This essay examines the politics of de-notation through an application of some of the basic principles of Deconstruction to an early Grotian text. Originally an unpublished manuscript, the Text under consideration is almost universally referred to by historians and legal scholars as On the Law of the Prize and Booty (De Iure Praedae), despite Grotius' repeated references to it as On the Affairs of the [East]Indies (De rebus Indicis). The ascendancy of the former Title over the latter originated from an editorial insertion performed in the mid-nineteenth century and re-iterated in the present.

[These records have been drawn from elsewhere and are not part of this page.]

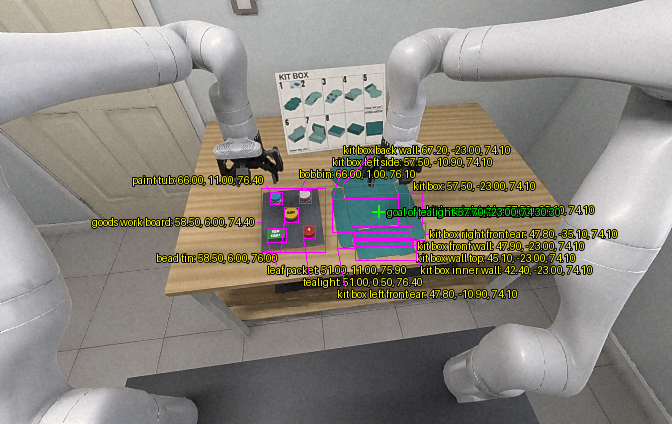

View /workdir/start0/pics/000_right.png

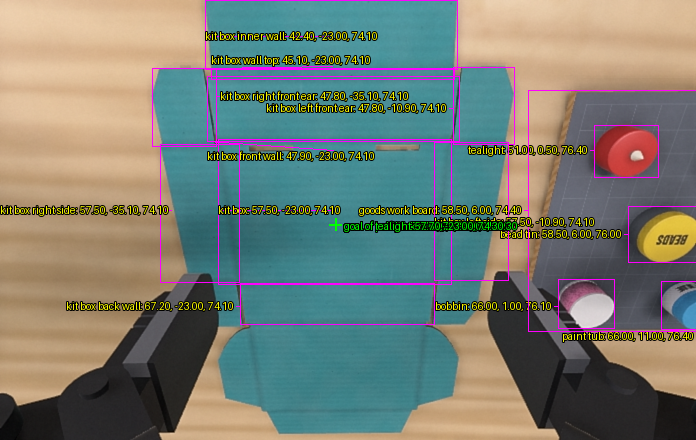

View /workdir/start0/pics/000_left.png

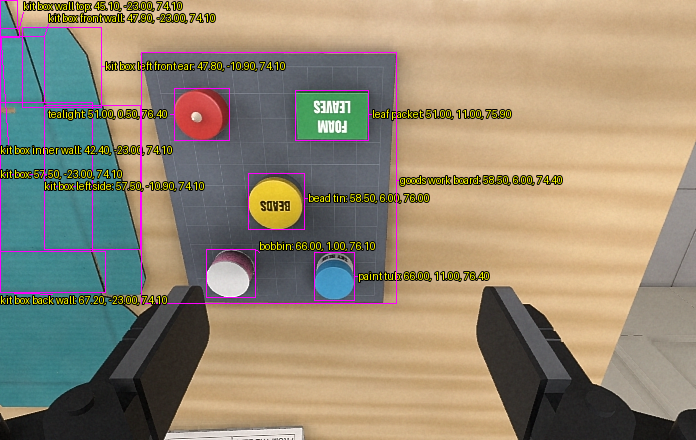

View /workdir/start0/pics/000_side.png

Apart from critically reconsidering the inherently problematic relationship between Author and Title as self-grounding signs of meaning, a topic ripe for deconstructive technique, this paper makes a broader claim: that the former Title is more compatible with the discourse of mainstream legal scholarship by implicitly depoliticising the Text, a sub rosa reaffirmation of orthodoxy's demarcation between Law and Politics. Substituting De Indis for De Iure Praedae, which signifies the discursive shift of the Text from the judicial to the extra-judicial, tremendously widens the scope for the practical application of Critical Theory and Post-Colonialism to the early history of International Law: the text may now be readily perceived as being suffused by the Presence of Colonialism. De Indis may be legitimately classified as a protocolonialist text in at least two senses: (i) the discursive, the Text implicitly resting upon the supplement of the expropriating logic of other more explicitly colonialist texts such as Vitoria's De Indis; (ii) the historical, the Text positioned within the contours of the equally heterogenous logic of the early Capitalist World-Economy. The strategic but hierarchically organized rhetorical linkages between ius naturale, mare liberum and bellum iustum establish the contours of the textual re-presentation of the preliminary stage of the Capitalist World-Economy. The re-formulation of maritime imperium and dominium through the mediating device of mare liberum permits the untrammelled operation of ius naturale as the foundational principle of bellum iustum, signified by the seizure of the Prize within juridically free - or empty - oceanic spaces, ultimately resolving the problem Concerning the Indians/Indies.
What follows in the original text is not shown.